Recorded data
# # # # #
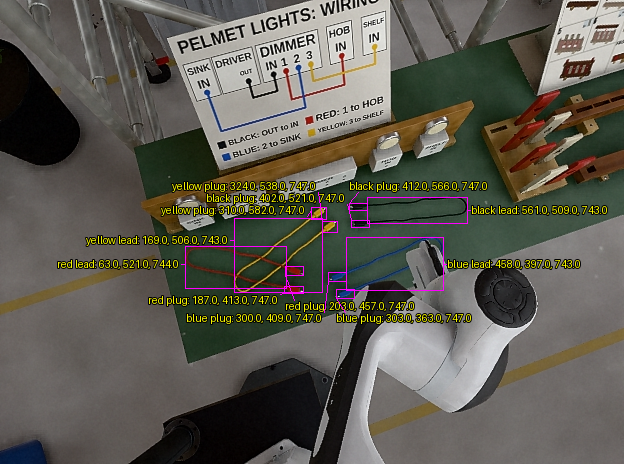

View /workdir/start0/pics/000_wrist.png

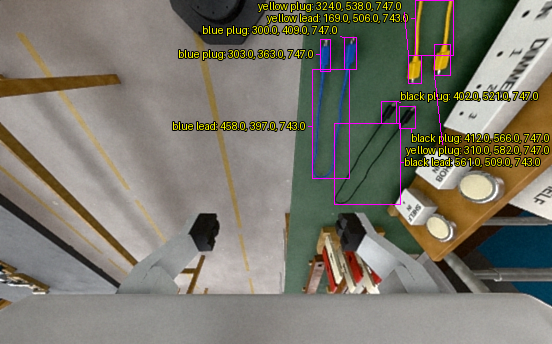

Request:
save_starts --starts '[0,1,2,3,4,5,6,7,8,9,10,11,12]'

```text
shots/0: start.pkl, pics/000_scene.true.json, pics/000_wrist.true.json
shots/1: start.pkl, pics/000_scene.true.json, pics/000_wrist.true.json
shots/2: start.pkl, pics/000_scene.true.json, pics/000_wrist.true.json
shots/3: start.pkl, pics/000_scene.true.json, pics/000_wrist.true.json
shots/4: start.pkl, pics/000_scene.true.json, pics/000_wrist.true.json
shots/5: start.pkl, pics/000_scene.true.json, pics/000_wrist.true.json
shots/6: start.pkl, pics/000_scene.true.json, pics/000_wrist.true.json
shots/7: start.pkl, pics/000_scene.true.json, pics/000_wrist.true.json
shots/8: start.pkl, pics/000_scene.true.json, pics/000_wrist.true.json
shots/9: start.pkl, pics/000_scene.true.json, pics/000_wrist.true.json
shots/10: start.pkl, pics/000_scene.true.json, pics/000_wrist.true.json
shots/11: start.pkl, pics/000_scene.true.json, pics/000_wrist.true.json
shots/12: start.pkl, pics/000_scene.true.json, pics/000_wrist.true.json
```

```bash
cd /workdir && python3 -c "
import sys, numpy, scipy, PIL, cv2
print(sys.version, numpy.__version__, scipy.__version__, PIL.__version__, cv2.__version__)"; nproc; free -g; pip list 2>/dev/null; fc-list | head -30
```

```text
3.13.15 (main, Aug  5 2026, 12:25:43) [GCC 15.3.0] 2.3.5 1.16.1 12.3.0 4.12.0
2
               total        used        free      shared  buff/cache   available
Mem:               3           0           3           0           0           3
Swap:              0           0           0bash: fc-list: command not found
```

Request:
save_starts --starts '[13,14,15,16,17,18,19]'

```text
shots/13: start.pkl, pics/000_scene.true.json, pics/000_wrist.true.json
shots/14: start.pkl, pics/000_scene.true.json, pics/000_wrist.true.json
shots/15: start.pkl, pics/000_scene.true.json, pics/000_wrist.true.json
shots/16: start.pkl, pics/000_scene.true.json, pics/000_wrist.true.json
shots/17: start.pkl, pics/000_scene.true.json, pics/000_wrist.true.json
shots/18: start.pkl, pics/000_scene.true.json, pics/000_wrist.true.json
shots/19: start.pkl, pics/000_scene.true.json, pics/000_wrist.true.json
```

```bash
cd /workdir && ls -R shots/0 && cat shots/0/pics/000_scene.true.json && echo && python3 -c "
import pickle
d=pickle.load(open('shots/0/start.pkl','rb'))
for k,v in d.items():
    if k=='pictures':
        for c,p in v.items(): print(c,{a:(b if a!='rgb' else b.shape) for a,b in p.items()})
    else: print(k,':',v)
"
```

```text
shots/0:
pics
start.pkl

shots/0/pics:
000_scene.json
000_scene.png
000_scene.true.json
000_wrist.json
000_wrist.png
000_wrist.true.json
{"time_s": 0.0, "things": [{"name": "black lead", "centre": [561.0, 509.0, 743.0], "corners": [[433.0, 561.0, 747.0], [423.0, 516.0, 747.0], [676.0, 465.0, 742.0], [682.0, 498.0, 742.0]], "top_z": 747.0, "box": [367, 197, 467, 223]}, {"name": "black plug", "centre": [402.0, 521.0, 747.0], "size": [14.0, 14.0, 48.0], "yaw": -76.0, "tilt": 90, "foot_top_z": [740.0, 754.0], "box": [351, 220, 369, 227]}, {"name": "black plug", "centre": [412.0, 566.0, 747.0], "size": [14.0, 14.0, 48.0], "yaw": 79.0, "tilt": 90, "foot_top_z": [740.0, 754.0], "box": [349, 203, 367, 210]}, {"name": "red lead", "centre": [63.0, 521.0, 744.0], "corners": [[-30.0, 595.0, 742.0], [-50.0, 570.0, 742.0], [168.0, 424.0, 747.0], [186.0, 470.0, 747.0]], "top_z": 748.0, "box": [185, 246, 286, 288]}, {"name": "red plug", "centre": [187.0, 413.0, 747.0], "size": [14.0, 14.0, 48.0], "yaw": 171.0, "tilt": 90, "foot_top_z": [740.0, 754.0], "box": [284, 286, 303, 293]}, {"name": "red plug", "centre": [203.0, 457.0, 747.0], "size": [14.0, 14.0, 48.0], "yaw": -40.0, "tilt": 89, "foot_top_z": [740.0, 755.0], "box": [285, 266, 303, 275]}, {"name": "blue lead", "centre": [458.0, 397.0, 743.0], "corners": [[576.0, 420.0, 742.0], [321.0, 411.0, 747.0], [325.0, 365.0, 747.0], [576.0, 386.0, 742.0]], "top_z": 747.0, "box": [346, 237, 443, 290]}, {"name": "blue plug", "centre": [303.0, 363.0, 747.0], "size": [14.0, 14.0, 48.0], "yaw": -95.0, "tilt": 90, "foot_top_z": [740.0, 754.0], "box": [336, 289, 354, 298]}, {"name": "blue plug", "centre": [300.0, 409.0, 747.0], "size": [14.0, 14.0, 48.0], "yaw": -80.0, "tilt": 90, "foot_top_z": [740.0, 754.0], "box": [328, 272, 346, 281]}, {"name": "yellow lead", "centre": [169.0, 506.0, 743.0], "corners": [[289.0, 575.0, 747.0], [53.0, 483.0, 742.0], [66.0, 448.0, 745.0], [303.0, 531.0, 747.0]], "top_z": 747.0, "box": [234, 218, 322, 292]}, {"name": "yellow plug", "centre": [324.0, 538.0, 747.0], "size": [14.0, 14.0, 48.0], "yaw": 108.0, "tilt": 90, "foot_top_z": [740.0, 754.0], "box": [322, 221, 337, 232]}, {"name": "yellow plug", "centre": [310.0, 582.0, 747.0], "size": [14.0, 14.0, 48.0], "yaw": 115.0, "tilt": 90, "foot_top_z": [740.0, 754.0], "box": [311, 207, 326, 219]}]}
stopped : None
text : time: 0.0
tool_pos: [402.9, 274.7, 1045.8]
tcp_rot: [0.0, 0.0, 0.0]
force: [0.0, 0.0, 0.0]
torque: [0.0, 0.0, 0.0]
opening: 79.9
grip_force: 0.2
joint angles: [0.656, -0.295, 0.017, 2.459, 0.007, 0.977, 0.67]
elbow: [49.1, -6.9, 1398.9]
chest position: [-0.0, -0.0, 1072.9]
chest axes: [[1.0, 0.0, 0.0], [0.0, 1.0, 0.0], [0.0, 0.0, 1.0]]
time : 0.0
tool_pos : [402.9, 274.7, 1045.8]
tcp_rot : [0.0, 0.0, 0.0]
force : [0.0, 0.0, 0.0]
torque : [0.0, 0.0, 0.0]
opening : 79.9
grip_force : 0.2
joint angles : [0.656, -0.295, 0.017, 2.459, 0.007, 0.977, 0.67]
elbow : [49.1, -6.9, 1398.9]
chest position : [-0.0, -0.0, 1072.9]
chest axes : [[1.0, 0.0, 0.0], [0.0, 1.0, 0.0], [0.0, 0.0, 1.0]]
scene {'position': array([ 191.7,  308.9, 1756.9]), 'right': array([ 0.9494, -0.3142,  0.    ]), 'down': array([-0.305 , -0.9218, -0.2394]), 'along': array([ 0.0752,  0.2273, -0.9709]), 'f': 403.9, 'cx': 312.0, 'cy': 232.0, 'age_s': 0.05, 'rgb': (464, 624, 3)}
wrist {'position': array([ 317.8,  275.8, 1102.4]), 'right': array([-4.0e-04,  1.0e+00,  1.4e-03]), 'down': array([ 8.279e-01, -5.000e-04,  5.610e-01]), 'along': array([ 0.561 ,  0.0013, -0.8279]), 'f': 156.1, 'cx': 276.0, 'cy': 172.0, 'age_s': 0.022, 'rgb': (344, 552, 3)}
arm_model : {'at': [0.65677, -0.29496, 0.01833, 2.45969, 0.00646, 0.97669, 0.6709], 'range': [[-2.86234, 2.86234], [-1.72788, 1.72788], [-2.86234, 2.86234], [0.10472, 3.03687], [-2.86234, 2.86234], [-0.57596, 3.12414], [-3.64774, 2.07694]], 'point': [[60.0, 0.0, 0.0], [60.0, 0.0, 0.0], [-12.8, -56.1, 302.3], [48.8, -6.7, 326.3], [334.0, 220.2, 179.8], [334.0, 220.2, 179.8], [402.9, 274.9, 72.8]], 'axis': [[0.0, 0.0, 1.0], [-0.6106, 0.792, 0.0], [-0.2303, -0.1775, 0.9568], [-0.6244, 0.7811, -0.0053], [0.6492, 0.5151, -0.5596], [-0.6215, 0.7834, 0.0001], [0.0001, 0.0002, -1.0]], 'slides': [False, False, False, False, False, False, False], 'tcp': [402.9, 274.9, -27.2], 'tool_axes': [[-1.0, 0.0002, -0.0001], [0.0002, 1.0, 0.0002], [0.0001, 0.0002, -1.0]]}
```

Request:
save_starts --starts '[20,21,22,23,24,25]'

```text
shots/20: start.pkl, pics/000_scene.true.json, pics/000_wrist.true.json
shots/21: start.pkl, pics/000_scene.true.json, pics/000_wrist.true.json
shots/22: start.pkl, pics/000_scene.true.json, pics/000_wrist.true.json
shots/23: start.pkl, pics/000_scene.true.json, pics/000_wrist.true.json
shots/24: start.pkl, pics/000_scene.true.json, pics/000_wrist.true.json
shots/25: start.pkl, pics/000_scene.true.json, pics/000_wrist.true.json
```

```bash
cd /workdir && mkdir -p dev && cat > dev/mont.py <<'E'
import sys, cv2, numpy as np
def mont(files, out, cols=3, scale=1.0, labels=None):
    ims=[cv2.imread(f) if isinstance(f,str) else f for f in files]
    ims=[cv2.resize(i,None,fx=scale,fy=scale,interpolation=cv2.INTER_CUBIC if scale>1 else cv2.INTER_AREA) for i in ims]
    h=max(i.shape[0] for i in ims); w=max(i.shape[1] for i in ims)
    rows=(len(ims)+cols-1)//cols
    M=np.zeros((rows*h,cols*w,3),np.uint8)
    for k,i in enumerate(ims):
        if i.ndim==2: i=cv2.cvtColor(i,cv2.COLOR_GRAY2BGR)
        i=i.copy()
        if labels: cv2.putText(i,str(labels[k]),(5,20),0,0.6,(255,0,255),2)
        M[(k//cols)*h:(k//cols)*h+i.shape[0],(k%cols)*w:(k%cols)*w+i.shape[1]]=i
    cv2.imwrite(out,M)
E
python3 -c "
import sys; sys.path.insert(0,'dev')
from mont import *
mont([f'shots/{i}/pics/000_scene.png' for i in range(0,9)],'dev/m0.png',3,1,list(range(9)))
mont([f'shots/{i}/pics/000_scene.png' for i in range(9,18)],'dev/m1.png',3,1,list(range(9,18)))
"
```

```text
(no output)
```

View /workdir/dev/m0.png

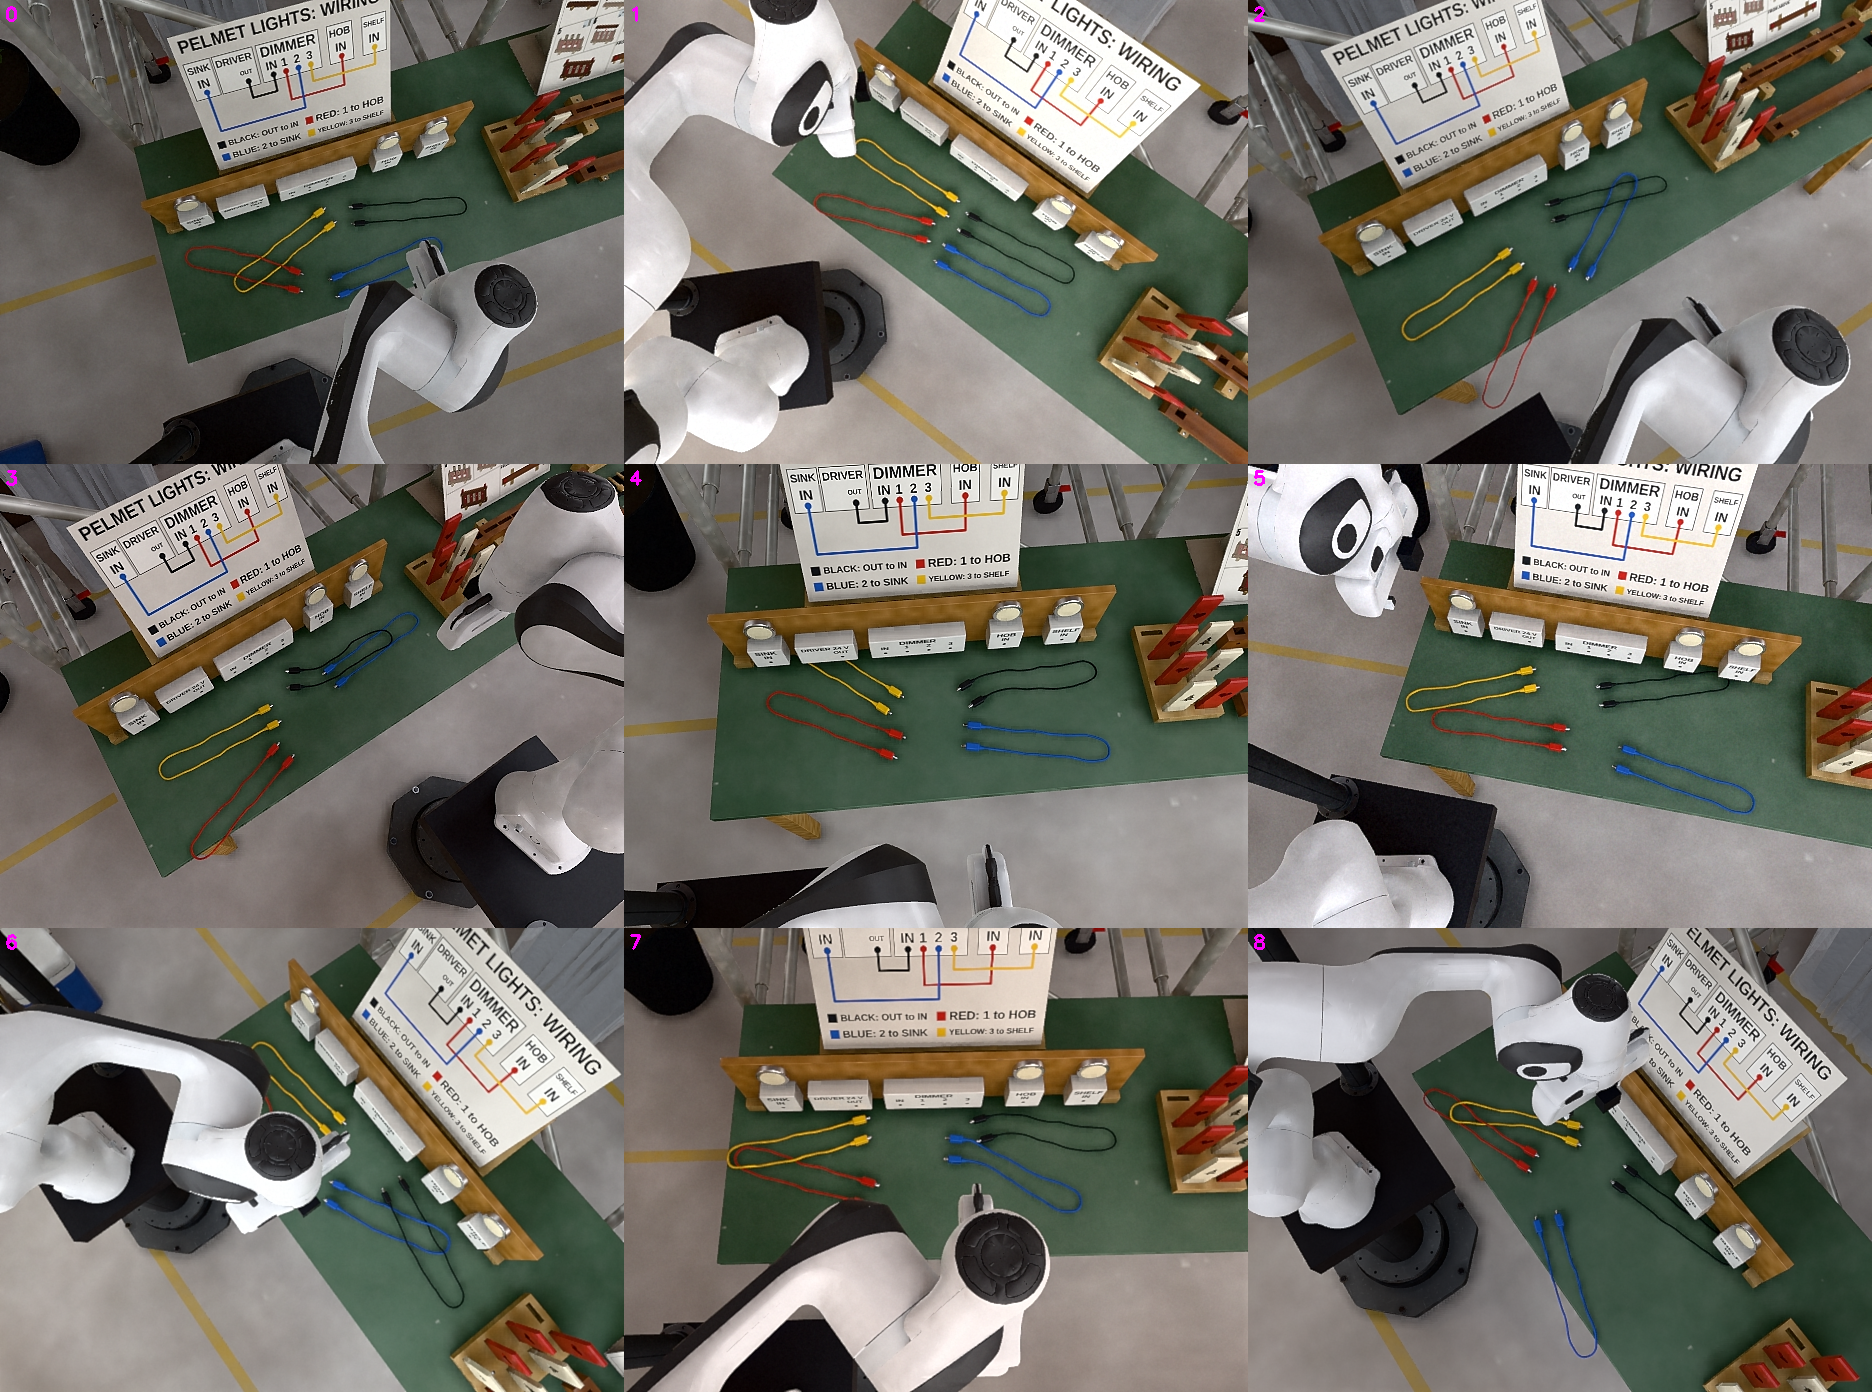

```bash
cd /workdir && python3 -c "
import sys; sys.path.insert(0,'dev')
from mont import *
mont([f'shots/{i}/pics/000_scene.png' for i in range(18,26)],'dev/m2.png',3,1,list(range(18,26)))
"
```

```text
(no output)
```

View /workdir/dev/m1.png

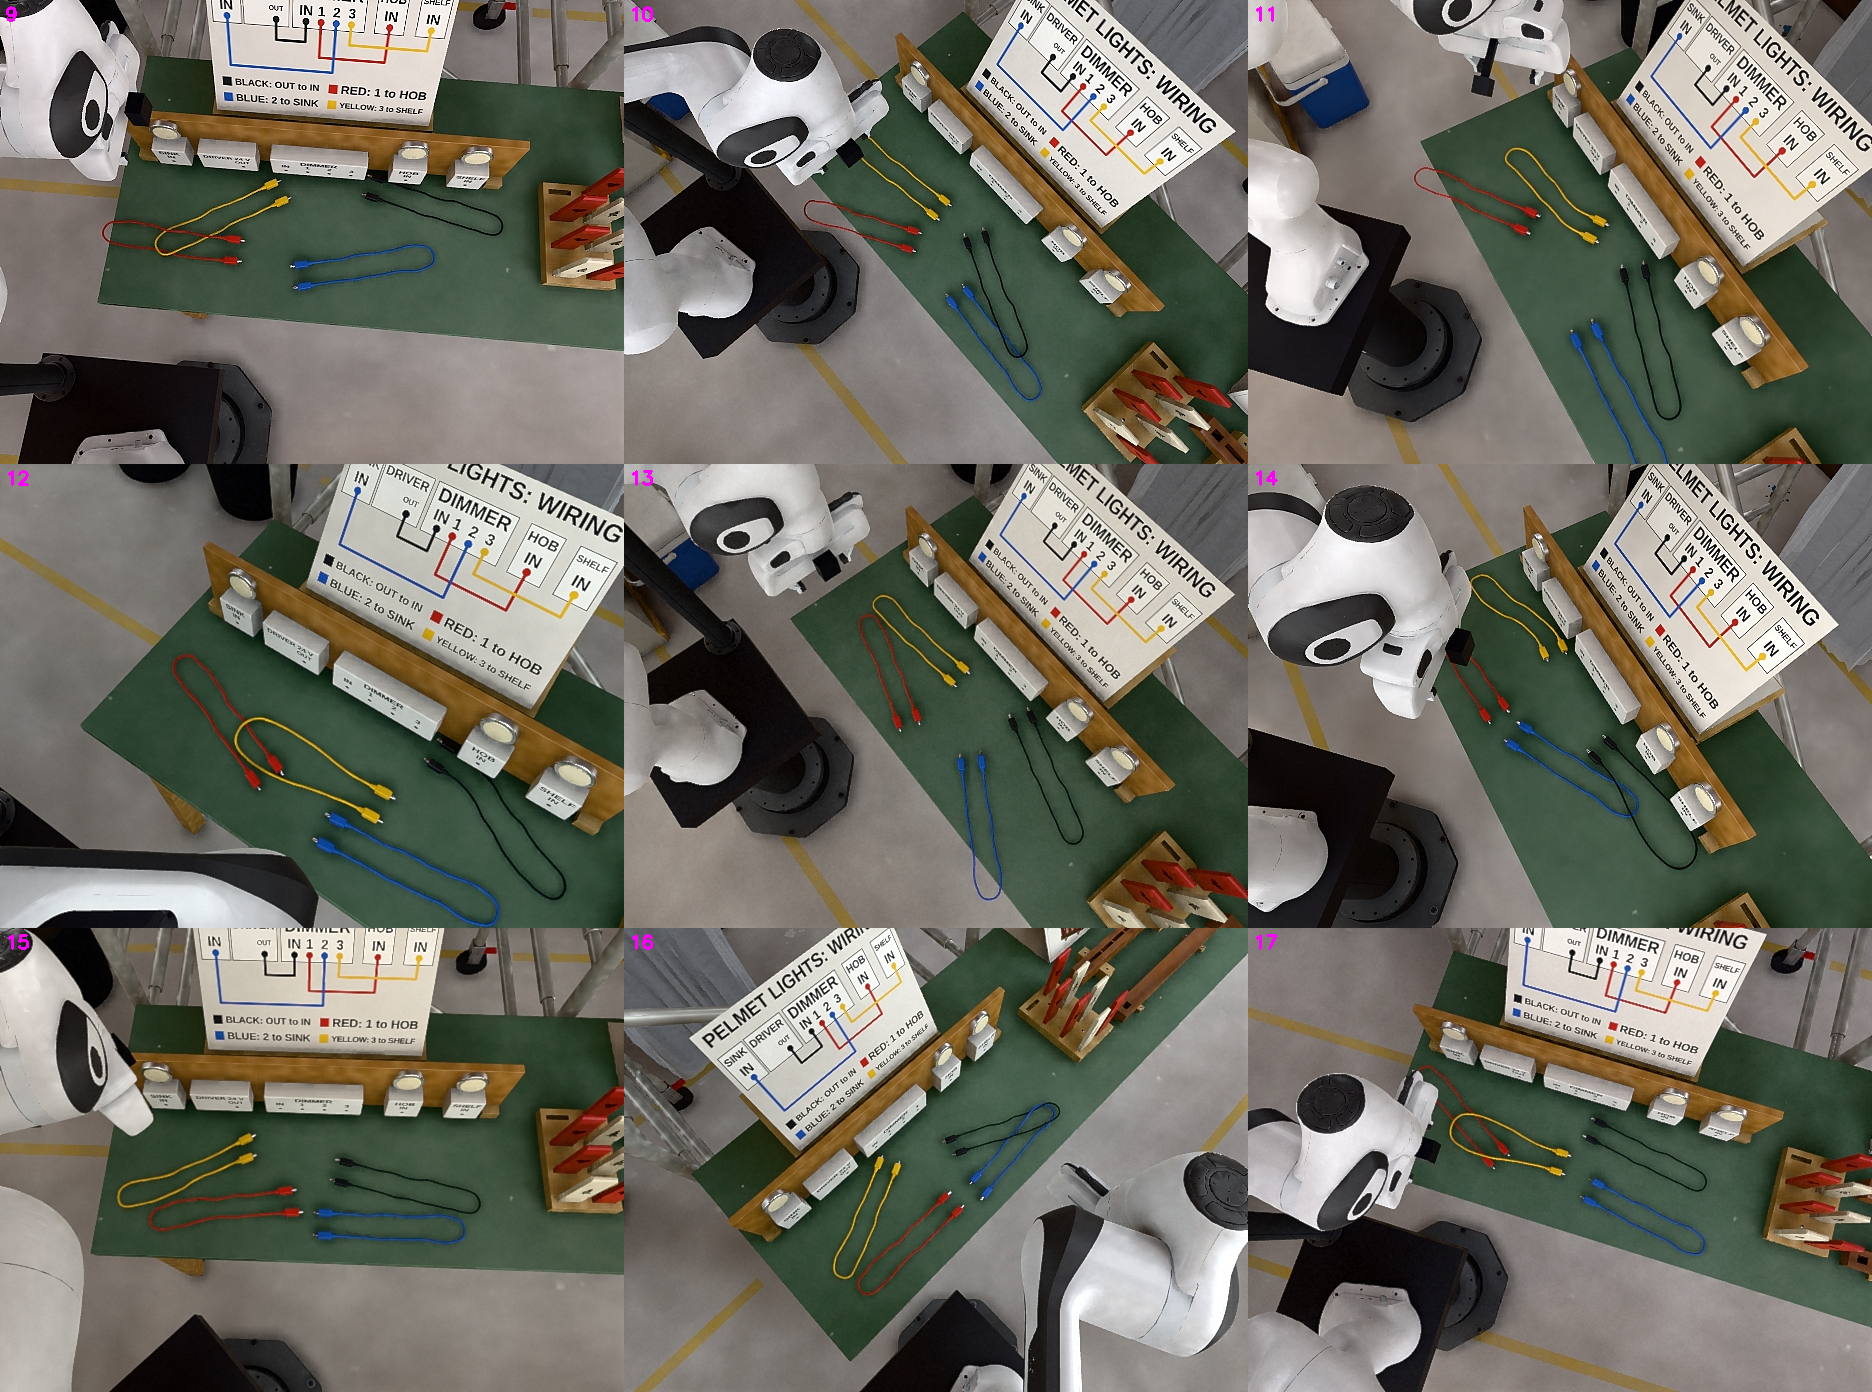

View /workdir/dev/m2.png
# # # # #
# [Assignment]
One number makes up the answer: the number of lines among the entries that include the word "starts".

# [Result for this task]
3